As a scholar, Lei Liang is especially interested in the
research and preservation of traditional Asian music. In
collaboration with the World Music Archive
at
Loeb Music Library of Harvard University, he conducted an extensive
interview with the huqin-player Ni Qiu-ping (1905-95).
He also digitized historical recordings of guqin music
for the Music Research Institute of the Chinese Academy
of Arts in Beijing. He is the co-producer of the
historical recordings of the Mongolian chaoer player
Serashi (1887-1968) released by China Record
Corporation. His articles about
traditional and contemporary Asian music have appeared
in numerous journals in the USA and China, notably
in Contemporary Music Review
(as issue
co-editor, with Edward Green), Sonus (Cambridge, MA),
Renmin Yinyue—People’s
Music, Yinyue Zhoubao—Music
Weekly,Zhongyang Yinyue Xueyuan
Xuebao—Journal
of the Central Conservatory of Music
(Beijing),
Yinyue Yishu—The
Art of Music (Shanghai),
Huangzhong—Journal
of the Wuhan Conservatory of Music
(Wuhan),
Xinghai Yinyue Xueyuan
Xuebao—Journal
of Xinghai Conservatory of Music (Guangzhou),
as well
as Neimenggu Daxue Yishu Xueyuan
Xuebao—Journal
of the College of Arts of Inner Mongolia
University (Inner Mongolia).
Lei Liang's piano music is published by Huayue Music Press, and appears in numerous
anthologies of contemporary Chinese piano music
published by Renmin Yinyue Chubanshe—People's
Music Press (Beijing). His recordings are released on
Encounter, Opal and Telarc Records. A monographic CD of his
works will be released on Mode Records (due in 2009).

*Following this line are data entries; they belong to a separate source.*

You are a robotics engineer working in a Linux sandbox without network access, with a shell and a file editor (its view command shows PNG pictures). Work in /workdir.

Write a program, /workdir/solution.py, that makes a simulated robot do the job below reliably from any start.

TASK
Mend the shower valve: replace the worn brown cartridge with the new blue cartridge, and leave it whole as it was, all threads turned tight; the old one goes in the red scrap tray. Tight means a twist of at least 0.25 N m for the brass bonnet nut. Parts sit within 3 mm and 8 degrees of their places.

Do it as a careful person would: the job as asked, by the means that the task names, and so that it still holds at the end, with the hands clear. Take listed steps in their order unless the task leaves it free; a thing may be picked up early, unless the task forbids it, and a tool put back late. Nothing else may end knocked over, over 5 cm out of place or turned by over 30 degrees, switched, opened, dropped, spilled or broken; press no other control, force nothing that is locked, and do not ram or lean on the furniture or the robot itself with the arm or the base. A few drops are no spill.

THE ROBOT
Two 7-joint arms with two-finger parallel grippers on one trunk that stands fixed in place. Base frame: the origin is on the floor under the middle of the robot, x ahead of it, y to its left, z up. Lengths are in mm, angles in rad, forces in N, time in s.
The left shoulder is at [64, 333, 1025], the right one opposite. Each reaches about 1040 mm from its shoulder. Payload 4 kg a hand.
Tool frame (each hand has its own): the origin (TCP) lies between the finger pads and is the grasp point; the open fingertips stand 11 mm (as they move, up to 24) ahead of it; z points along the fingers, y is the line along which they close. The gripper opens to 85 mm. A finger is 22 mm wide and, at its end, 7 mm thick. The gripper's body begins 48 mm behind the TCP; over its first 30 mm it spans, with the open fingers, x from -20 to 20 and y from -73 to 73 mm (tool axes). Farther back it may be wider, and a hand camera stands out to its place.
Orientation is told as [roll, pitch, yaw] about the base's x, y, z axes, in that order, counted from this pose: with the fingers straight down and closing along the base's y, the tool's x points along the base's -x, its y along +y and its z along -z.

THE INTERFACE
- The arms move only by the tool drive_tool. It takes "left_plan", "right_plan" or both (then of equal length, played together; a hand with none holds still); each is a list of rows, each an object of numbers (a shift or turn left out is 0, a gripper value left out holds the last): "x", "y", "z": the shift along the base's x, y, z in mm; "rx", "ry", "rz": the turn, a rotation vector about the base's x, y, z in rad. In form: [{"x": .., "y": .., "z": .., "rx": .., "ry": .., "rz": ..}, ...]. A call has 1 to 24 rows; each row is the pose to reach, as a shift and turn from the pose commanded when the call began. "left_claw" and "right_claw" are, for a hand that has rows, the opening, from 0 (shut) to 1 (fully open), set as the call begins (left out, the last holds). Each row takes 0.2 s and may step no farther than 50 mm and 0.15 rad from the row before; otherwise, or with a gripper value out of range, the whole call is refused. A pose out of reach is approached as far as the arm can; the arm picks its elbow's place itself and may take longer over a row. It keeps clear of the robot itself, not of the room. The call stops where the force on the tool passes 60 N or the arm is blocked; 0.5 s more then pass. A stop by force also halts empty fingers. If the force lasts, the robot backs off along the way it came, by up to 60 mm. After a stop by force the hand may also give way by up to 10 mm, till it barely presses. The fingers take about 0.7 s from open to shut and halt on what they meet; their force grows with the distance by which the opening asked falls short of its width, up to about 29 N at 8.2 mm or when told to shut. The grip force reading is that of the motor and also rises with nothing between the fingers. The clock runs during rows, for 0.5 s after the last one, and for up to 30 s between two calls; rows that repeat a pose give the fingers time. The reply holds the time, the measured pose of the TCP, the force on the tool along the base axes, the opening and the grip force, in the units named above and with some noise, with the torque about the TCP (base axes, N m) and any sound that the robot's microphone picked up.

Lei Liang frequently lectures at universities and
conservatories in the USA, China and Europe,
including Baylor University, Brandeis University, Columbia University, University of California at
Davis, University of California at
Irvine, St. Olaf College, West Chester
University, Wheaton College, Bowling Green State
University, New England
Conservatory, Boston Conservatory, Peking University, Tsinghua University, Xiamen University, Shanghai
Conservatory, Central
Conservatory, China Conservatory, Wuhan Conservatory, Xinghai Conservatory, Xi'an Conservatory, Nanjing Normal
University, Zhejiang Normal
University, Hunan University of Arts and
Sciences, and Universität für Musik und darstellende
Kunst in Vienna.
Lei Liang was Junior Fellow at the Society of Fellows at Harvard
University (1998-2001). He was named
Honorary Professor of composition and sound design
at Wuhan Conservatory of Music
(2000) and
Distinguished Visiting Professor at Shaanxi Normal University
College of Arts
in Xi’an (2004). He taught music theory at
Harvard University (2003-6) where he received
the Derek Bok Distinguished Teaching Award. He taught
composition and theory at Middlebury College as Visiting Assistant
Professor of Music (2006-7). As Chair of the Boston
chapter of the National Guild for Piano
Teachers (2005-6), Lei Liang also
shared his passion for music with children.
Lei Liang is Assistant Professor of Music at the
University of California, San
Diego.
* LIANG is his family name; LEI is his given name.